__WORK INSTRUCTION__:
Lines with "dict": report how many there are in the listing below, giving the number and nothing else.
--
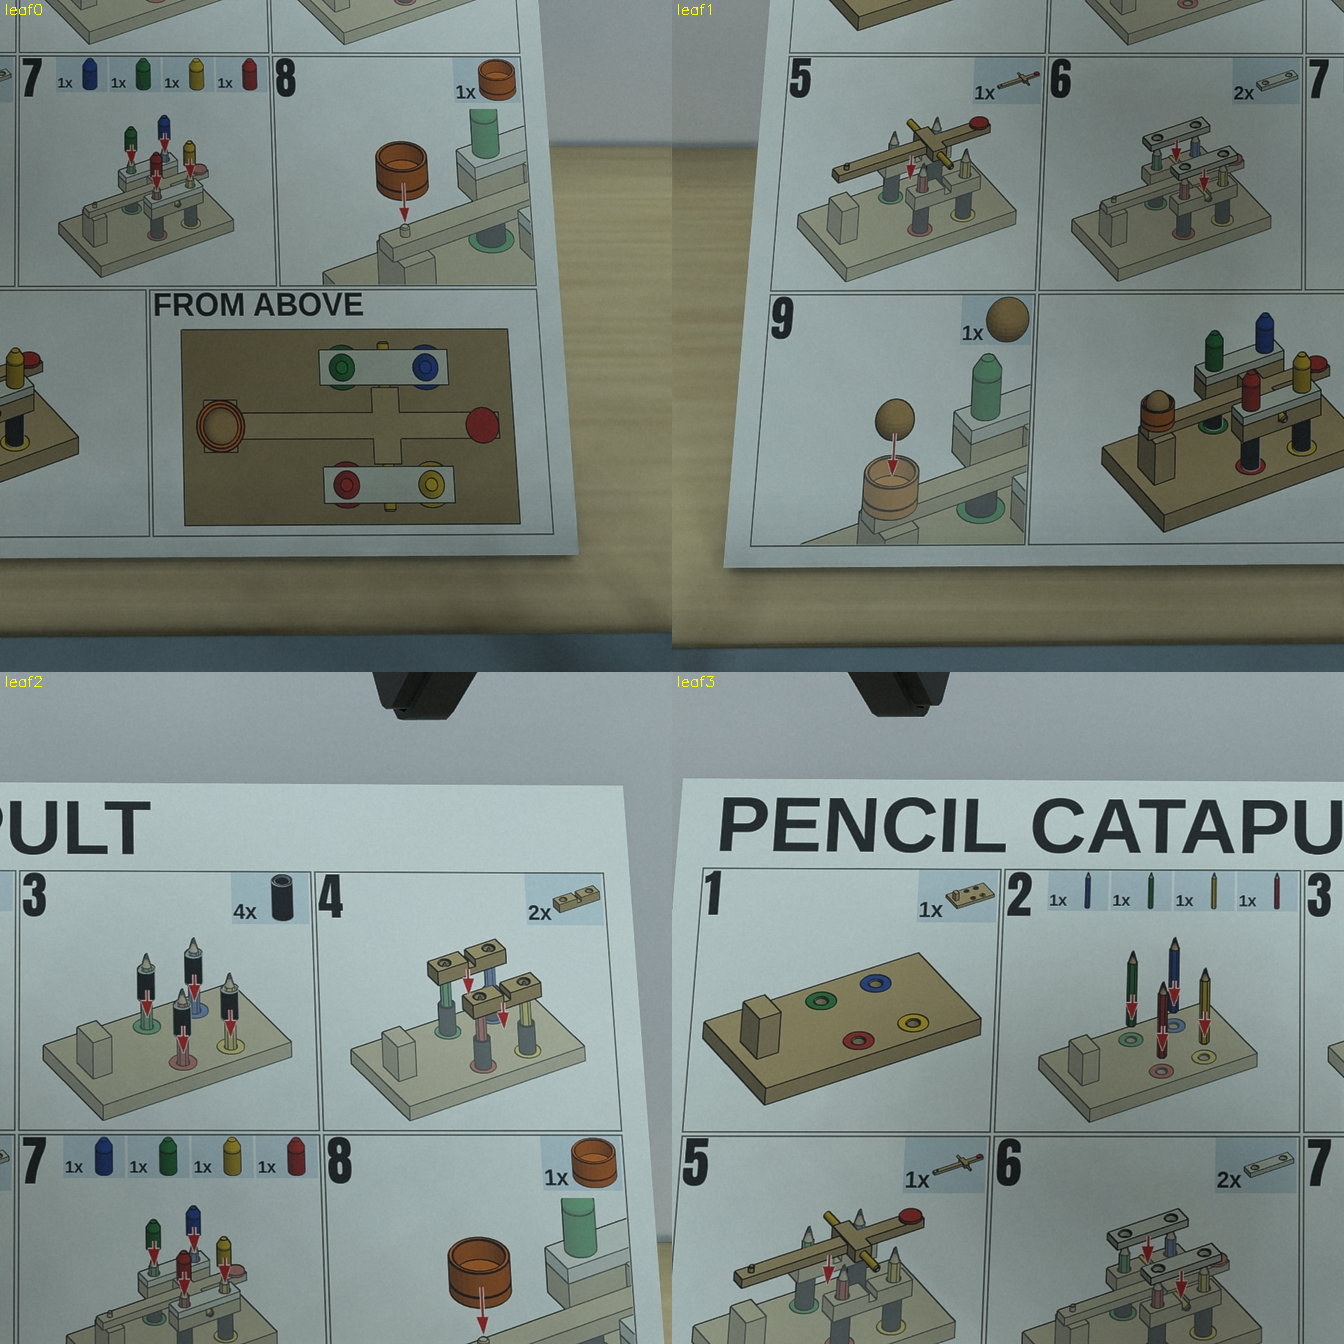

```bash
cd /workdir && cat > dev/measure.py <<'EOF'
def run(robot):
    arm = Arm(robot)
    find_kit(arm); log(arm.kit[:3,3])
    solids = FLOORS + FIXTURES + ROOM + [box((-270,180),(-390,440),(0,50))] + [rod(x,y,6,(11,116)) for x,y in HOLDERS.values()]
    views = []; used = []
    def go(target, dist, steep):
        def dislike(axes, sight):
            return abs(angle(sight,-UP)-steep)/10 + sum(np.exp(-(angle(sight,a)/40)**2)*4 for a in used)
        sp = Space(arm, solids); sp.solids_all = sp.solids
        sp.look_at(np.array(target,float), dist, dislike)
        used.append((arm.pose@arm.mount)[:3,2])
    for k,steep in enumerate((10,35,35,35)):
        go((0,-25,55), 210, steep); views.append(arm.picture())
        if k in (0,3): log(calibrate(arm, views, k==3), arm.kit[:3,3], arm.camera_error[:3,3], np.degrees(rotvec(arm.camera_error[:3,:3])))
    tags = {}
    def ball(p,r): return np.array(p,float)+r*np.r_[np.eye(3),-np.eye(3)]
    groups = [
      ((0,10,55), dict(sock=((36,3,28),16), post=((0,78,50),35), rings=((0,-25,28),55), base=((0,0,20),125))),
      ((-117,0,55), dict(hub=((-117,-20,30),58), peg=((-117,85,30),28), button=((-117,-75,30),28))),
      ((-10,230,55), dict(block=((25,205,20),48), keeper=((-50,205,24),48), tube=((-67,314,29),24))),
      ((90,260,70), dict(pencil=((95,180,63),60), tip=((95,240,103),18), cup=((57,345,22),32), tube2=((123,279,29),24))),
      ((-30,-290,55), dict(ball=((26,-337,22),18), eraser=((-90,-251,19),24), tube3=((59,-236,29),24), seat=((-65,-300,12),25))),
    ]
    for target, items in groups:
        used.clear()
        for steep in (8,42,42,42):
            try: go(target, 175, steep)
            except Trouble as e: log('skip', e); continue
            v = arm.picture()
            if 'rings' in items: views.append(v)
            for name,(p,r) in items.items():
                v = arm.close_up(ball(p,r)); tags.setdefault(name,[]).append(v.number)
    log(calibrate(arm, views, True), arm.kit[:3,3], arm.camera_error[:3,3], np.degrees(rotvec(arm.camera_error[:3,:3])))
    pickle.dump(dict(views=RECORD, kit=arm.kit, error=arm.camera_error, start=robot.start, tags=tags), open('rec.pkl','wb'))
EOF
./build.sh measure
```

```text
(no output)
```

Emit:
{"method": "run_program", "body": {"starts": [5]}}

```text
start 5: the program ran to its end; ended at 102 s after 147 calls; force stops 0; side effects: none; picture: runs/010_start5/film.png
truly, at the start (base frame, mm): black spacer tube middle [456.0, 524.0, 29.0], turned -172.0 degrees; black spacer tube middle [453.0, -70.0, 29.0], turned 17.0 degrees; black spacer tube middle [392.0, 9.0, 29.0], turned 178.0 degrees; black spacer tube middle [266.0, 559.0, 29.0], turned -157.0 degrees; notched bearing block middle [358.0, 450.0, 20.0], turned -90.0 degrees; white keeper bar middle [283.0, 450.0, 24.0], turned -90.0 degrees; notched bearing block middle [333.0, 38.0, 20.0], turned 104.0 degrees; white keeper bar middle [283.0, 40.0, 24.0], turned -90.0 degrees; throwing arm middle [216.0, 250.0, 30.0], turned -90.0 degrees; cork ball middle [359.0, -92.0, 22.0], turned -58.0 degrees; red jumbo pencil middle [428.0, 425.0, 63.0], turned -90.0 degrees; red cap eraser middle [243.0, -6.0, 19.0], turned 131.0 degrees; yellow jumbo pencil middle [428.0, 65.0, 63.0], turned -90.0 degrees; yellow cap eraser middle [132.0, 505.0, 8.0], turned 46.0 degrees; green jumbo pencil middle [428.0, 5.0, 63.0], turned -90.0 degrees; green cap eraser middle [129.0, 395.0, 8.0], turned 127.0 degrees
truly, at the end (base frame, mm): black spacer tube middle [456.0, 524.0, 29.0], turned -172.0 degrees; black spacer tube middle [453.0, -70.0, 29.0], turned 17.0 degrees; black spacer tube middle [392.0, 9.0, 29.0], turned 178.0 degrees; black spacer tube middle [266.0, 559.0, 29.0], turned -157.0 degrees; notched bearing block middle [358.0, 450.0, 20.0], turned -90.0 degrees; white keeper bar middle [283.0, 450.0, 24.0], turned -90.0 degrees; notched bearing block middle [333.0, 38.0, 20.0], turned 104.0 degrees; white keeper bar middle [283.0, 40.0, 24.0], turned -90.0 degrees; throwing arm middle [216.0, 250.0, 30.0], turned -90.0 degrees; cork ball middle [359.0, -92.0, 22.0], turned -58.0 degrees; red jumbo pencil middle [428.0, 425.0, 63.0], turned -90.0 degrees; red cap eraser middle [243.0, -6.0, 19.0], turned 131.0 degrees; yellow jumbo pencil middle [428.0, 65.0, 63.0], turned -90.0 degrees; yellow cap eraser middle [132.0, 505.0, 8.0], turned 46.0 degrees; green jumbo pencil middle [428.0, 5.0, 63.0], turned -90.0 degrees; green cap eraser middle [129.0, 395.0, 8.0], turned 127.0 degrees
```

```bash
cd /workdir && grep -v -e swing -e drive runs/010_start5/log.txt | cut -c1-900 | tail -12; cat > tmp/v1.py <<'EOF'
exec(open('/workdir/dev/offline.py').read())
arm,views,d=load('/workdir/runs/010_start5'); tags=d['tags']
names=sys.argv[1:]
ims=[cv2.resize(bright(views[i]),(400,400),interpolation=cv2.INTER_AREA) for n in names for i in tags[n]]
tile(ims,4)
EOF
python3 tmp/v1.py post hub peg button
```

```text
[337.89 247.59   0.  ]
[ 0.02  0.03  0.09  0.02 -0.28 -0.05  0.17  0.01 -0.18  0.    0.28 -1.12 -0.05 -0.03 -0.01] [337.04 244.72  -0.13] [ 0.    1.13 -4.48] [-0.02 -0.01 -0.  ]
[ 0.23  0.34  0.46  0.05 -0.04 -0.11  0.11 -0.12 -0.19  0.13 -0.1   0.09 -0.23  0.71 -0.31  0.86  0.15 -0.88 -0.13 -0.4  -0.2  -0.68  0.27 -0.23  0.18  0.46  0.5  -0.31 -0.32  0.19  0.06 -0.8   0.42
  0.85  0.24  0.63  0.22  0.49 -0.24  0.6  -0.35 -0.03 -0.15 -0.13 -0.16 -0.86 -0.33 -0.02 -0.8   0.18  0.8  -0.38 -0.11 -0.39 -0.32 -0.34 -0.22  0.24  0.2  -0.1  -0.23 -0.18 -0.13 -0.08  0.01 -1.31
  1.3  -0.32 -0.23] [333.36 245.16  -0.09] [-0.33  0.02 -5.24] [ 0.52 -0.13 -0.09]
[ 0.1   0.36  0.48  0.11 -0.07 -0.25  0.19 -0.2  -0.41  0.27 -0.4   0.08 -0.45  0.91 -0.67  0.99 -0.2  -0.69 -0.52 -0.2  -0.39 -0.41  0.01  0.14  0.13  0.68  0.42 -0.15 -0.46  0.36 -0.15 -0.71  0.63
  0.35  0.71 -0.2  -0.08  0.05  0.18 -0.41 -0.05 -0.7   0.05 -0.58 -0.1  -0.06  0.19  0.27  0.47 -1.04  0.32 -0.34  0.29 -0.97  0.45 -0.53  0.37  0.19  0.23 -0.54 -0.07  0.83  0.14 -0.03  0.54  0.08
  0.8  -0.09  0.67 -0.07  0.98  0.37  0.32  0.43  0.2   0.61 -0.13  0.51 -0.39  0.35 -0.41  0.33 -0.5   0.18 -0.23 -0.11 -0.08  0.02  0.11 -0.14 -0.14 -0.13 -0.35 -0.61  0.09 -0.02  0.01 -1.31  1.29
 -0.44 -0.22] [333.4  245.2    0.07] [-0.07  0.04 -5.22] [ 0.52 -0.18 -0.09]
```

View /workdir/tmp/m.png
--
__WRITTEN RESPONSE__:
6